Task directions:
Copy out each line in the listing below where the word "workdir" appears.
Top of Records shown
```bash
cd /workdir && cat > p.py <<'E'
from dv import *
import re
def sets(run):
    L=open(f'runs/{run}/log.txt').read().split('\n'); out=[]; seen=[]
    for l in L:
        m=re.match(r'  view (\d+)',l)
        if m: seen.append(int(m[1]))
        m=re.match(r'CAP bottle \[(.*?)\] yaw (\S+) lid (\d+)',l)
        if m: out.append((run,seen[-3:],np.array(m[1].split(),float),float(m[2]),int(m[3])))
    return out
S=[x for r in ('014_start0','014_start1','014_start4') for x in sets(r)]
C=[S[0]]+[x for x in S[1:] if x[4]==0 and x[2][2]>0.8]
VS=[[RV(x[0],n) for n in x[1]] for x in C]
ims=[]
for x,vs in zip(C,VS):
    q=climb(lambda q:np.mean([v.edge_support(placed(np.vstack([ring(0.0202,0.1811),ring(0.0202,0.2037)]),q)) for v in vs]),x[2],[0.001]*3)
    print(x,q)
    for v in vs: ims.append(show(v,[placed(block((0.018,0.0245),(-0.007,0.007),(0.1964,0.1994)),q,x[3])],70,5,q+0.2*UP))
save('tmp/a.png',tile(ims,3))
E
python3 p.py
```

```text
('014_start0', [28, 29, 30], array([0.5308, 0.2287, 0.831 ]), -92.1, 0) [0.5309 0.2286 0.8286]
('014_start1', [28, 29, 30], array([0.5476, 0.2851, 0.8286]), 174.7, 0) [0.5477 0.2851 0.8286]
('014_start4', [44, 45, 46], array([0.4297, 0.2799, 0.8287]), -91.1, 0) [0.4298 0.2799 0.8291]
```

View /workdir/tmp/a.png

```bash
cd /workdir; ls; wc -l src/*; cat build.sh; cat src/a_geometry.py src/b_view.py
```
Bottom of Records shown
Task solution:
cd /workdir && cat > p.py <<'E'
View /workdir/tmp/a.png
cd /workdir; ls; wc -l src/*; cat build.sh; cat src/a_geometry.py src/b_view.py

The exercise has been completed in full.